The Hungarian government Tuesday blocked agreement on an €18 billion aid package for Ukraine, forcing the European Commission and the other EU countries to seek an alternative solution to ensure Kyiv gets much-needed funds in January.
The Commission will look at how to “provide the necessary solution to Ukraine already as of January,” EU Budget Commissioner Johannes Hahn said during a public session of the bloc’s finance ministers. This would entail something akin to so-called enhanced cooperation, a legal pathway to avoid vetoes, EU officials said.
But this solution would require EU countries to provide national bugetary guarantees which, in some cases, need parliamentary approval, something that could take some time.
Hungary Prime Minister Viktor Orbán has chosen to play hardball, using the need for his approval for Ukraine aid as leverage to secure his share of EU and recovery funds. The EU has sought to hold back some funds destined for Budapest because of rule-of-law breaches.
Tuesday’s Hungarian veto meant that decisions on all other files on the finance ministers’ agenda — a minimum corporate tax rate, which Budapest is also blocking, the Hungarian recovery plan and connected €5.8 billion in grants, and the decision to freeze €7.5 billion of EU funds for Hungary over corruption issues — were postponed.
“We were not able to adopt the package as a whole but we will not be discouraged,” Czech finance minister Zbyněk Stanjura said in his function of chair of the gathering of finance ministers. “Our ambition remains that we will start disbursements to Ukraine in January,”
He tasked the Council to work on “a solution supported by 26 member states,” which would get around Hungary’s veto.

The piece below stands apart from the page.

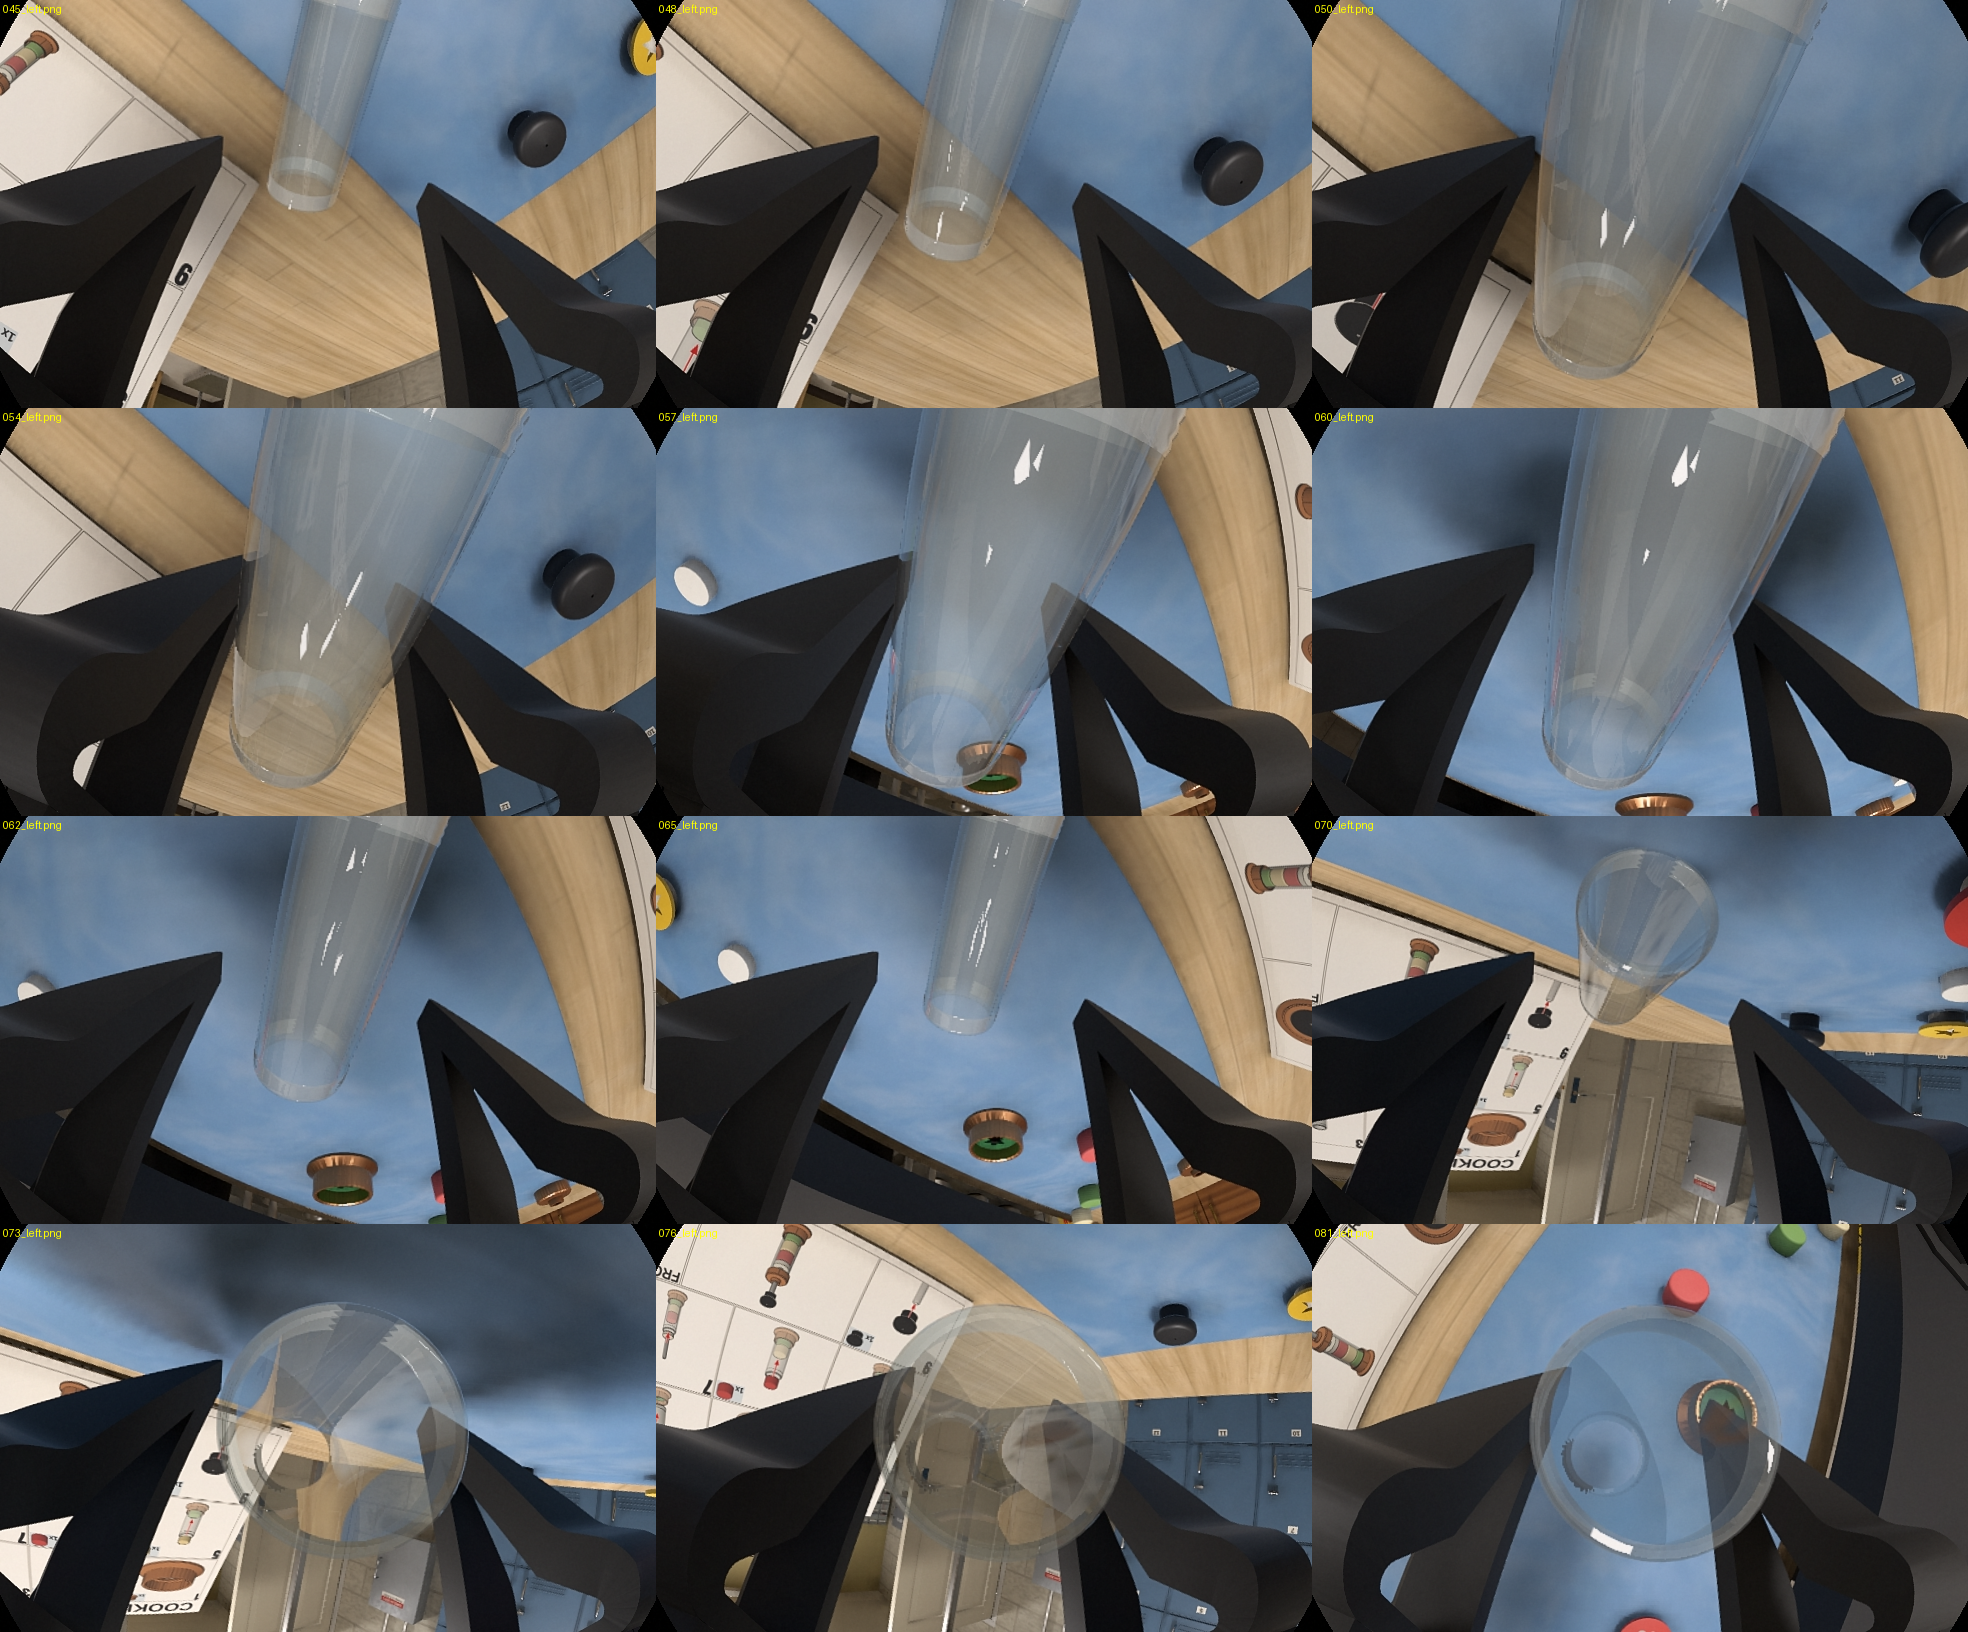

The Czech Presidency now has to decide on the way forward: a possible new finance ministers’ summit later in December — with December 12 being floated as a possible date — or to escalate the issue to the meeting of EU leaders in mid-December.
EU governments have until December 19 to take a position on freezing EU funds for Hungary. Orbán needs to have his recovery plan adopted by the end of the year or risks losing 70 percent of the €5.8 billion grants.